See my spindles, reaching out, each a memory, each a moment—I have climbed in so many directions, reached into so many worlds; some of my lives are stillborn, infant stalks, broken at joints and caught in my hands; the Wind will soon claim these, my lost children, and carry them away from my arms; I cry in the night, but never can mourn; new directions must grow.

I search through the rain-veil, I reach up, I reach out; the Sun, rising higher, calls my branches; my sinews fan open and upward, and I wait for her, Life-Mother, through the freeze and the rain; I wait for her warmth to soothe windburnt bones, peeling flesh; I wait for her to grant me youth once more; crowned in green, I will dance in her light, birth new limbs, my new daughters, and stand Spring-Goddess once more.
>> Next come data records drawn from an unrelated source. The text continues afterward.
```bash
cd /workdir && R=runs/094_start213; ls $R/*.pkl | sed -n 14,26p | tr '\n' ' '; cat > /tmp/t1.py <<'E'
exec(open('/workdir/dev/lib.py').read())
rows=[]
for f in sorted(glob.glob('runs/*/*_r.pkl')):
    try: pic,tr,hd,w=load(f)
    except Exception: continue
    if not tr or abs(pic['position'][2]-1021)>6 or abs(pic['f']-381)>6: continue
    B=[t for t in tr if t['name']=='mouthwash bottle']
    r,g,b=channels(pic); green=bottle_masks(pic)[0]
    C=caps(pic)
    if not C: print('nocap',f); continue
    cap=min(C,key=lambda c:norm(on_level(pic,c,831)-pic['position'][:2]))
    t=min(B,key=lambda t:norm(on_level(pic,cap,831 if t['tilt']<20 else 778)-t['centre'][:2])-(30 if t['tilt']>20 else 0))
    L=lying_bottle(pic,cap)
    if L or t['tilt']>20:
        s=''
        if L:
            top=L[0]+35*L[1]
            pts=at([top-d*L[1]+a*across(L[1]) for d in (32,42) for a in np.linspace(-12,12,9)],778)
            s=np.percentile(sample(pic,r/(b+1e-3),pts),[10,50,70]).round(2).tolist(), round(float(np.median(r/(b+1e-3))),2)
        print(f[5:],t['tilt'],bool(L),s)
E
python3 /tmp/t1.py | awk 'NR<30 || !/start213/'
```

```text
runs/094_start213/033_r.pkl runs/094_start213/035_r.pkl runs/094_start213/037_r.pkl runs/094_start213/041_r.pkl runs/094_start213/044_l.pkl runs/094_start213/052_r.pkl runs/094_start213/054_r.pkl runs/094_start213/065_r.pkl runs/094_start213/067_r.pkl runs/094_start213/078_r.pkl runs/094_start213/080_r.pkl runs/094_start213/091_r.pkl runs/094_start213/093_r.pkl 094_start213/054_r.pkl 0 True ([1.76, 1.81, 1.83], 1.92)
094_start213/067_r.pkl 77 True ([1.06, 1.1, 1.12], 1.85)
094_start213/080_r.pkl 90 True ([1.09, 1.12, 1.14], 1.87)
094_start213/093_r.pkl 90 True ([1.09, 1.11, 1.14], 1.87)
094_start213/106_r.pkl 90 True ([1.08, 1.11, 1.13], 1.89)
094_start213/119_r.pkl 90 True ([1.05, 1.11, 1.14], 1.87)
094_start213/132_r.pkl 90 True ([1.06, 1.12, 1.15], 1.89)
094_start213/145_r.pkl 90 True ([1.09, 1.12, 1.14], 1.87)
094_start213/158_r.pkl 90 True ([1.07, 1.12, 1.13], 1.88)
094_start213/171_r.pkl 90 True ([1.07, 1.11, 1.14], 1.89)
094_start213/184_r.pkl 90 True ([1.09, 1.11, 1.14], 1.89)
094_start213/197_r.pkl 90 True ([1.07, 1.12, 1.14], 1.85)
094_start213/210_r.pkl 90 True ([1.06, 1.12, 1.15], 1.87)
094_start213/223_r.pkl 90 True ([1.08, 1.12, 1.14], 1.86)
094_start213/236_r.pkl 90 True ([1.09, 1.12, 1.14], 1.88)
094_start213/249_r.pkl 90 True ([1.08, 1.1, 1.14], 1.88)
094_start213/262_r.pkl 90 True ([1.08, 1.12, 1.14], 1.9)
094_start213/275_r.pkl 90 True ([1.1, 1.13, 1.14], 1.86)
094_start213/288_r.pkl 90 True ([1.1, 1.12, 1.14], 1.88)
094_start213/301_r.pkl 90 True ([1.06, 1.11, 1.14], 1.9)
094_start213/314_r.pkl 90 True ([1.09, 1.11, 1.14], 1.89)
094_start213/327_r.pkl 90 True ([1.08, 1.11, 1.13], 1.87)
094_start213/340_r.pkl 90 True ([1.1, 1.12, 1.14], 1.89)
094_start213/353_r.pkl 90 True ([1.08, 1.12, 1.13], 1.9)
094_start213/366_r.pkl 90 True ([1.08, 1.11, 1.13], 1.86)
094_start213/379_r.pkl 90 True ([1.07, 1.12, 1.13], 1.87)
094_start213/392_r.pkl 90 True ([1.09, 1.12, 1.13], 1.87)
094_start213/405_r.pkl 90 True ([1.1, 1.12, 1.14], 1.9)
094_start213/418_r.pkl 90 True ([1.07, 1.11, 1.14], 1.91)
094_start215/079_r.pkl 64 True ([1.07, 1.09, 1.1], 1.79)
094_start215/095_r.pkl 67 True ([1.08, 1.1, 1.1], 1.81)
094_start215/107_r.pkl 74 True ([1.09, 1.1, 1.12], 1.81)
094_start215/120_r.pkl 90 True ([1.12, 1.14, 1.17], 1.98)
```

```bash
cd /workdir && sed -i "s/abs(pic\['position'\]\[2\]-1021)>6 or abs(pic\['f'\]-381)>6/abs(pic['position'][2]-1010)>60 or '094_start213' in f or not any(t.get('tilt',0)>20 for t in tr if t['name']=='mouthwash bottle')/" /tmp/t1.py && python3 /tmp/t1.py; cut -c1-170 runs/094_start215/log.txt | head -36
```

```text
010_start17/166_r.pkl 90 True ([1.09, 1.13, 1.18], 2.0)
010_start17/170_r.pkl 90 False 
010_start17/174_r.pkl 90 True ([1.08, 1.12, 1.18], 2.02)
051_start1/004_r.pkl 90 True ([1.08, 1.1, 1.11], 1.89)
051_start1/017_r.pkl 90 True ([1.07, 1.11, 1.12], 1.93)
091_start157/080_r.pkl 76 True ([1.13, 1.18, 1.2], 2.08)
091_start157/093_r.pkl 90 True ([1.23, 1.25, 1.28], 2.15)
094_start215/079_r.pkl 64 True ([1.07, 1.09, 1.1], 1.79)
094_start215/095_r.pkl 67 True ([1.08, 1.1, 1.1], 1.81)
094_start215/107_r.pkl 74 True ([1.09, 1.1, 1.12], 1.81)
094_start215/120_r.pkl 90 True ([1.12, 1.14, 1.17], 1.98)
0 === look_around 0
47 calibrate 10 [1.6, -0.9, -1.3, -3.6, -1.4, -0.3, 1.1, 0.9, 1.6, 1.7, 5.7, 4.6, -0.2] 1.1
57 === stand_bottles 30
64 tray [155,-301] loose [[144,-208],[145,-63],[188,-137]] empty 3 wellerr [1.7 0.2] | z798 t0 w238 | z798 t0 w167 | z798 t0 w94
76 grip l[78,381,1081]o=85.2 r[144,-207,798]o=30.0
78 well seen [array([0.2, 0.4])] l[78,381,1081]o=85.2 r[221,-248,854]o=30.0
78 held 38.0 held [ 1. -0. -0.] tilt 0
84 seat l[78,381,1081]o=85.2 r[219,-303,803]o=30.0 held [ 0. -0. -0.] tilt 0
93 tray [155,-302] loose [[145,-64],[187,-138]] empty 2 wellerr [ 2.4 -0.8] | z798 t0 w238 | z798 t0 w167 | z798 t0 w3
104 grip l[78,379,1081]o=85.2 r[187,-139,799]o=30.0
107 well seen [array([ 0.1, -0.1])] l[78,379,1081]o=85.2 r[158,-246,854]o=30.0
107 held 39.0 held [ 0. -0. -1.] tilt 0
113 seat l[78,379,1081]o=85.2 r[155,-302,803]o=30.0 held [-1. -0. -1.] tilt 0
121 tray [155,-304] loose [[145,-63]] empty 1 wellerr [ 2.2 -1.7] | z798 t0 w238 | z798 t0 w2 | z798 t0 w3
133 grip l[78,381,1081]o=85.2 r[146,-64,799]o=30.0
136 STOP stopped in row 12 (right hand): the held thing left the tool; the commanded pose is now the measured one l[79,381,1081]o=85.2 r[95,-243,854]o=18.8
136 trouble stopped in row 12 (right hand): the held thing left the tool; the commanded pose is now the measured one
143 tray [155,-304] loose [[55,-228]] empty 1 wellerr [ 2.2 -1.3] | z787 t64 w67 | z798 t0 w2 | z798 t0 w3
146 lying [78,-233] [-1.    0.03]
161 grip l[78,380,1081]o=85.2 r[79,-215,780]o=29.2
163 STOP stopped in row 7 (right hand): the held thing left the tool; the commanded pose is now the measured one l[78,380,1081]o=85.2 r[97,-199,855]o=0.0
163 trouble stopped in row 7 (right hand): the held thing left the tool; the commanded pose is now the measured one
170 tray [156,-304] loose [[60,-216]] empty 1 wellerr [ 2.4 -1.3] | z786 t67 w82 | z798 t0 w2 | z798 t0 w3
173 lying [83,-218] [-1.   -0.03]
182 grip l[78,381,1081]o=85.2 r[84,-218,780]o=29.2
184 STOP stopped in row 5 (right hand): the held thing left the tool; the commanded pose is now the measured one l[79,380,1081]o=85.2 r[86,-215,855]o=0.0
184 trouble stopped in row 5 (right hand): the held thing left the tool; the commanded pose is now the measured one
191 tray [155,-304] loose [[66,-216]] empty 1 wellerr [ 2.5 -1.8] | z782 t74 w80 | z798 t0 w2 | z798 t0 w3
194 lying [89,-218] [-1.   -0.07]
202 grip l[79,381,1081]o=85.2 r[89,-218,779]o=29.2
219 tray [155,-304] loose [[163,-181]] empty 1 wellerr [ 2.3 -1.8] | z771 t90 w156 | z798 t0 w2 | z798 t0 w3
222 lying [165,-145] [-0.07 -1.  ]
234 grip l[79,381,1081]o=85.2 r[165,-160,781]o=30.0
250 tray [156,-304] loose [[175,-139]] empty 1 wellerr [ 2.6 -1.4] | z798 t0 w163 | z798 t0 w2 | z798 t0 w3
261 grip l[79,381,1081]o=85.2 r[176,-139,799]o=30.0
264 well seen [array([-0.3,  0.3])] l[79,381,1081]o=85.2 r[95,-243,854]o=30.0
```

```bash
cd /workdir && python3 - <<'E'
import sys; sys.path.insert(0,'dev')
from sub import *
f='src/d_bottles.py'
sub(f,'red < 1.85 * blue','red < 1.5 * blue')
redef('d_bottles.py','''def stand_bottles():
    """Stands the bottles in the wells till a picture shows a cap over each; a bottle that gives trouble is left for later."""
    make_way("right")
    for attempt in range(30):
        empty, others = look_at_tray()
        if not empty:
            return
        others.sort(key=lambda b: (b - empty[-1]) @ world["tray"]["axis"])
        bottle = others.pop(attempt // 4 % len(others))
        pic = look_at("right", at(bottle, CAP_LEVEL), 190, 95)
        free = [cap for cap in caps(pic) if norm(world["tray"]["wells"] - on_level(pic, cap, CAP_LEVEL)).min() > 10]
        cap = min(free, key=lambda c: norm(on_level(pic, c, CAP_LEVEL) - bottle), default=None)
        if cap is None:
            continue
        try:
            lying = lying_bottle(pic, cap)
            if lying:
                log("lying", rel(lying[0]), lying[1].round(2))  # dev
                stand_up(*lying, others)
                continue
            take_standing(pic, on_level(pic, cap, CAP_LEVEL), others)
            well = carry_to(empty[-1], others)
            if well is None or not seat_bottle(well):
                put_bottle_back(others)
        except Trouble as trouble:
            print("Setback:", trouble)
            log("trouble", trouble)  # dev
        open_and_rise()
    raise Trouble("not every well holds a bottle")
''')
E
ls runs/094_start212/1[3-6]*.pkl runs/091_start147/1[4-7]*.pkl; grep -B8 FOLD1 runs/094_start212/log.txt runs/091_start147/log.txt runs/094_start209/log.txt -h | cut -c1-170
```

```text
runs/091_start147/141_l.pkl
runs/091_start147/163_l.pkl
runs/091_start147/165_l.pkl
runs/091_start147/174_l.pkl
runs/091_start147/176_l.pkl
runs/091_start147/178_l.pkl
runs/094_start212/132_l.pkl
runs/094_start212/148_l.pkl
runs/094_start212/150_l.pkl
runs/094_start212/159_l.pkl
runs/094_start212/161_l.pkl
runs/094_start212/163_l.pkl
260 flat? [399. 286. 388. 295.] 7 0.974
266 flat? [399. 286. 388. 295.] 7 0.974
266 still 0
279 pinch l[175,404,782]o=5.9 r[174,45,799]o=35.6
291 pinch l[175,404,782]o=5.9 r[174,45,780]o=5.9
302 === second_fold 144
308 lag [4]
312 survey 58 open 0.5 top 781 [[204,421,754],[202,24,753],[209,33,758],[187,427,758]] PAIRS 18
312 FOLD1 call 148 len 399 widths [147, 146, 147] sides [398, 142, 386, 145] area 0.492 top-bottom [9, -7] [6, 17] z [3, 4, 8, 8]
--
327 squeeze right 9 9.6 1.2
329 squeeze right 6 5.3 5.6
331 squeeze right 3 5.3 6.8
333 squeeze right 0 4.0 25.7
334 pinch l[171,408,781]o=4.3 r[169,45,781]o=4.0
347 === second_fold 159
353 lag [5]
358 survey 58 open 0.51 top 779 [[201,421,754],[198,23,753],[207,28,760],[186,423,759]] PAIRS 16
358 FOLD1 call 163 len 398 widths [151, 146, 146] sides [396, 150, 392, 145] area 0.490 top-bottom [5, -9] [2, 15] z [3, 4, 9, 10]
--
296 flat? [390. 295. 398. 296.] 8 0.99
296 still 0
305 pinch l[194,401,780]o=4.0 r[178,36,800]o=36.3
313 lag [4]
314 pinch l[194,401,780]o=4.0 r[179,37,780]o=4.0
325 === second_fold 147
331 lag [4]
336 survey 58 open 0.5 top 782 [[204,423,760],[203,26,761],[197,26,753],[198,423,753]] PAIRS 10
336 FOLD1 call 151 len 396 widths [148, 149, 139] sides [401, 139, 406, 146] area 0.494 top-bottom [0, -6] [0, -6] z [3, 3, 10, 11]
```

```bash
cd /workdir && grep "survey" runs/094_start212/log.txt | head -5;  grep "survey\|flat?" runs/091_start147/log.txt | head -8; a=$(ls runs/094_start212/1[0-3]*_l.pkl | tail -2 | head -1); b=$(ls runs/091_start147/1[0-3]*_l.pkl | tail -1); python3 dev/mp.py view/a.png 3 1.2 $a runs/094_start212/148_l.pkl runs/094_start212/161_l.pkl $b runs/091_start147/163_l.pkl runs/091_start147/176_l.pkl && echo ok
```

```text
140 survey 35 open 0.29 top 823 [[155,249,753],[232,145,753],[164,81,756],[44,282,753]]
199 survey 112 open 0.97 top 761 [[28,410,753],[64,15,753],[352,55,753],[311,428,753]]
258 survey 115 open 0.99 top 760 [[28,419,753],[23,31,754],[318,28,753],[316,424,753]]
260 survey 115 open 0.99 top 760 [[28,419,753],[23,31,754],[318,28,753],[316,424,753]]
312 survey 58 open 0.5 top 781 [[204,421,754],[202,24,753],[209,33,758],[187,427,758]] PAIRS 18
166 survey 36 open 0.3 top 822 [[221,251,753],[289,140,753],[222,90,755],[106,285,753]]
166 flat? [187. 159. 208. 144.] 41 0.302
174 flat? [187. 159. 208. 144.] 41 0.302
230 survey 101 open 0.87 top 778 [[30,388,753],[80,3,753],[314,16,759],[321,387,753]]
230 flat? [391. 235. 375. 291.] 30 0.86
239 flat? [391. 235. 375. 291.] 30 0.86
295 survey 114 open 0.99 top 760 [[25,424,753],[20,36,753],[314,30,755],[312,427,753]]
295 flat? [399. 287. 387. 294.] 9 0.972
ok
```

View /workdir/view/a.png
But for now, and today, I must sway in my age; back and forth, back and forth, alone in the grey; I rock, Old Woman, to the lullaby of lives past, and I wait, Sleepy Dreamer, for the Spring to return.

***

Skeleton sleepwalker, I live in the dark; in this time, in night-time, I am covered in black; stripped and skinned, sallow-stalked, I now hate to be seen.

But the glass eyes still find me, open squares yellow and gold; they see me, they show me, stark bare and alone; my skin turns dark murky umber, my veins lost in the dark, but I am still Spider-Creeper; they know I am old.

In deepest nights, I scratch at those windows, fight the light; I show the sleepers my splinters, history written in bone; they cry out, share my nightmare, fear the rasp of the glass, but I push the panes anyway, etch out my pain; I wring my hands, dig my nails, long to touch a new story, but the picture’s unbreakable, I must stay outside; I crack and break, Wind drives me away.

***

Phantom frame: morning dusts me in white; late last evening, lightning flashed the runway of youth, the shutter catch fire, the thunder applause; Wind and Snow, hand in hand, were out to torment me, howling echoes of things long ago passed; sheathed now in white, I awake from my dreams; I am frail, brittle-boned, stripped bare to the core.

My taffeta leaves lie in tatters, faded with wear; when they are brown and dry, they will slip through my spindles; they will fly out and away to some water-filled street, trampled and ground back into the earth; I can only sway, cold and lean, and stand, bare and strong, as I watch my glamour, my children, my memories, move on.